Разумеется, именно эти двое, которых приметило бдительное око райкомовцев (талант следует искоренять в зародыше!), и оказались бродильным веществом курса. Позднее М. Ромм писал: "Вот собирается мастерская – 15 человек студентов, из которых выходят режиссеры или актеры. И хороший педагог, опытный педагог всегда знает, что если в этой мастерской два-три очень ярких, талантливых человека, мастерская в порядке. По существу говоря, он может сам и не учить. Они сами будут друг друга учить, они сами будут учиться. Группа сильных ребят, которая формирует направление мастерской, ее запал, так сказать систему мышления. Тогда в мастерской весь уровень необыкновенно повышается... Шукшин и Тарковский, которые были прямой противоположностью один другому и не очень любили друг друга, работали рядом, и это было очень полезно для мастерской... И вокруг них группировалось очень много одаренных людей. Не вокруг них, а благодаря, скажем, их присутствию".

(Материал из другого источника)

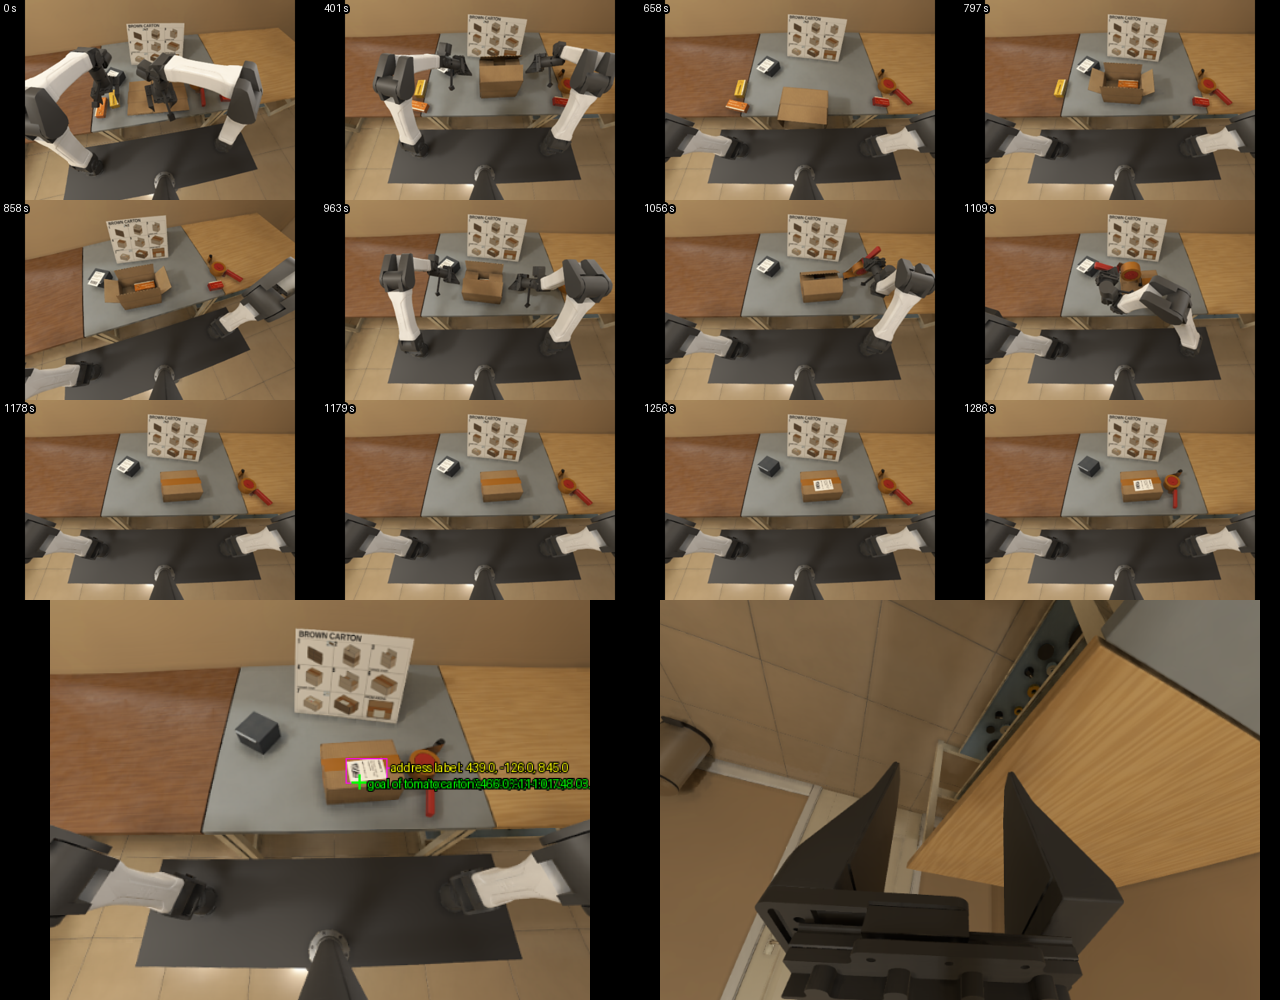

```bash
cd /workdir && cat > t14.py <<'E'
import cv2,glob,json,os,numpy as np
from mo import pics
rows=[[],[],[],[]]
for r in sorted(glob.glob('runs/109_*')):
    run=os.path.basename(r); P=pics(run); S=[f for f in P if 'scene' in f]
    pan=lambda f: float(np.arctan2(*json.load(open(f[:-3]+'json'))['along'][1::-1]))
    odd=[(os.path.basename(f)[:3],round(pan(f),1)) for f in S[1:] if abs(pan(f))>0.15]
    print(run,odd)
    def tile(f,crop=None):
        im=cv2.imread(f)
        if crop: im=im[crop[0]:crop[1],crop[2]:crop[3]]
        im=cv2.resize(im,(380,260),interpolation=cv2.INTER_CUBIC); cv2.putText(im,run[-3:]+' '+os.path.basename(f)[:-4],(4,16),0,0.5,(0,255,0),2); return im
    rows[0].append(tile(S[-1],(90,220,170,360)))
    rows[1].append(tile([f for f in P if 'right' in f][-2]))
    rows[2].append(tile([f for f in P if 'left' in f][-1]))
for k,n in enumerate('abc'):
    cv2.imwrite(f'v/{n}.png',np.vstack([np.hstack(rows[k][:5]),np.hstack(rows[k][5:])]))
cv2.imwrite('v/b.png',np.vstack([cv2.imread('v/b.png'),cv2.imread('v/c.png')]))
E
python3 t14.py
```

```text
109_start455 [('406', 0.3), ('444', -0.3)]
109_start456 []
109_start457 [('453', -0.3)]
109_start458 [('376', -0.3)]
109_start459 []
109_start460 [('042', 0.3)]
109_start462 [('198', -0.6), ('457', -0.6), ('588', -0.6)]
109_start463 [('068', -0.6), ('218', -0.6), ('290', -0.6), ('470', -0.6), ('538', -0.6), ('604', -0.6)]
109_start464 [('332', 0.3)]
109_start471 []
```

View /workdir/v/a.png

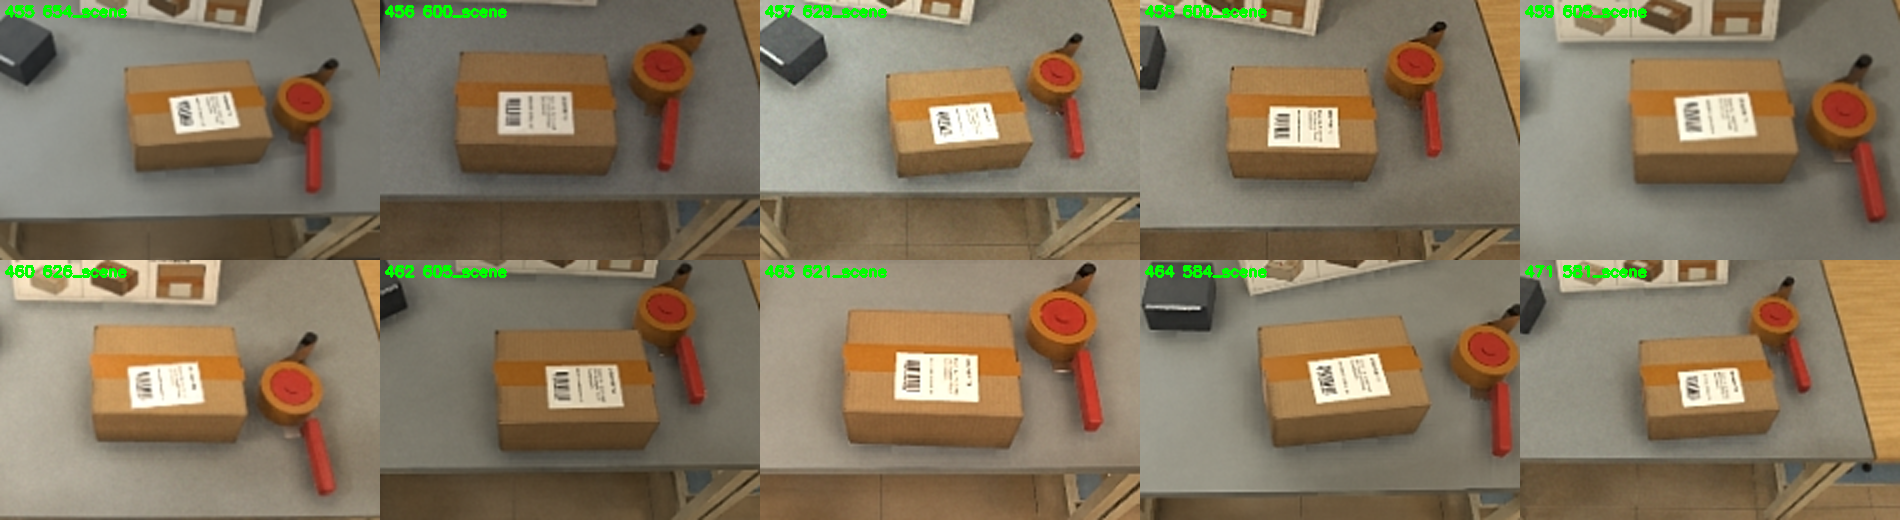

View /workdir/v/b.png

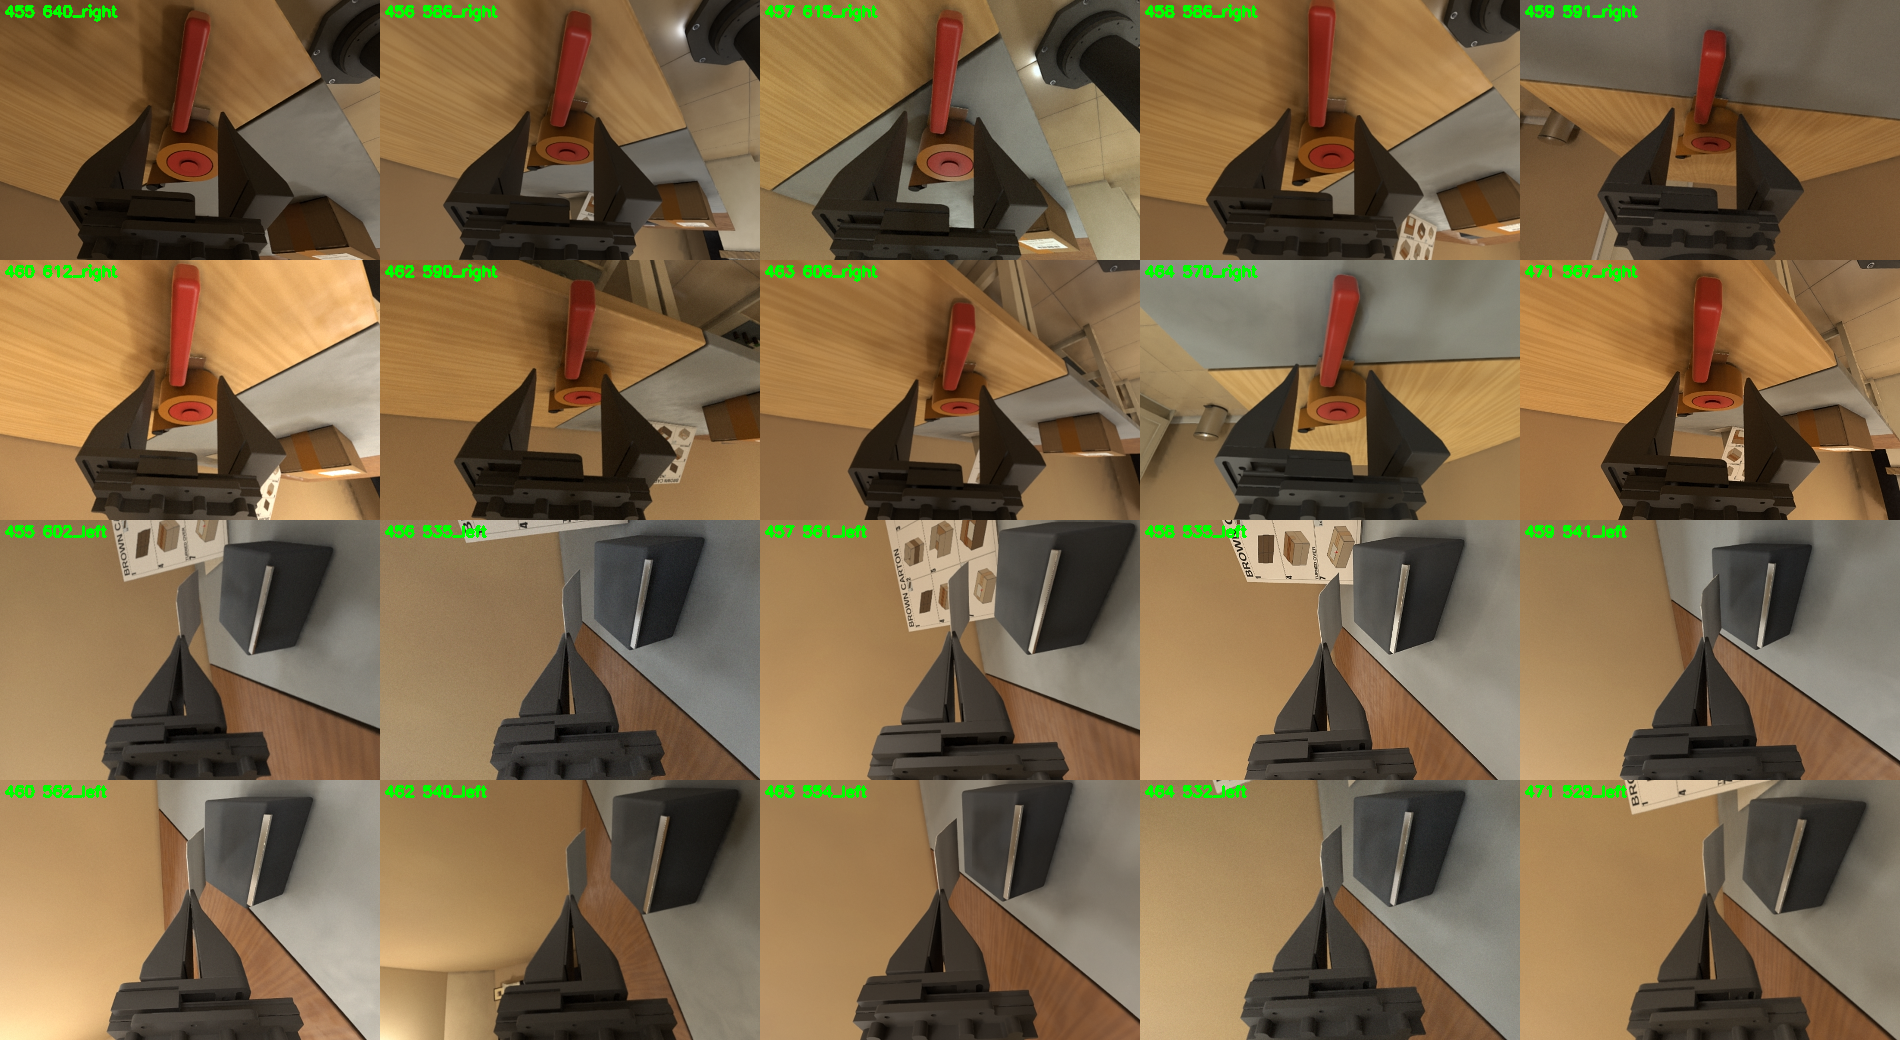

Впрочем, их однокурсник А. Гордон отрицает взаимную неприязнь Тарковского и Шукшина, рассказывая о нормальной студенческой дружбе людей очень разных, но вполне лояльных друг к другу*.
* На одной из встреч в Ярославле в 1981 году Тарковскому задали вопрос о его отношении к Шукшину. Он ответил: "Я очень хорошо отношусь и к нему, и к его фильмам, и к нему как к писателю. Но не уверен, что Шукшин постиг смысл русского характера. Он создал одну из сказочек по поводу российского характера. Очень симпатичную и умилительную. Были писатели в истории русской культуры, которые гораздо ближе подошли к этой проблеме. Василий Макарович, по-моему, этого не достиг. Но он был необыкновенно талантлив! И в первую очередь он был актером. Он не сыграл своей главной роли, той, которую должен был сыграть. Очень жалко. Он мог бы в своей актерской ипостаси нащупать тот русский характер, выразить который стремился как писатель, как режиссер.
Простите, может, кого-нибудь не устраивает то, что я говорю о прославленном и защищаемом народом Василии Макаровиче Шукшине, моем Друге покойном, с которым я проучился шесть лет. Но это правда – то, что я говорю о нем. И Василию Макаровичу недоставало при жизни той славы, которой так щедро оделяют его сейчас. Мне кажется, что его как-то боялись, от него ожидали чего-то такого опасного, взрывчатого. А когда он умер, его стали благодарить за то, что взрыва не произошло. А уважение, которое я испытываю к Василию Макаровичу, беспредельно. Если бы вы знали, какую в хорошем смысле карьеру проделал этот человек. Он приехал в Москву абсолютным сибирским мужичком. <...> Человеческая карьера Шукшина удивительна. Он так стремительно рос, менялся на глазах. Это явление уникальное в нашей культуре!"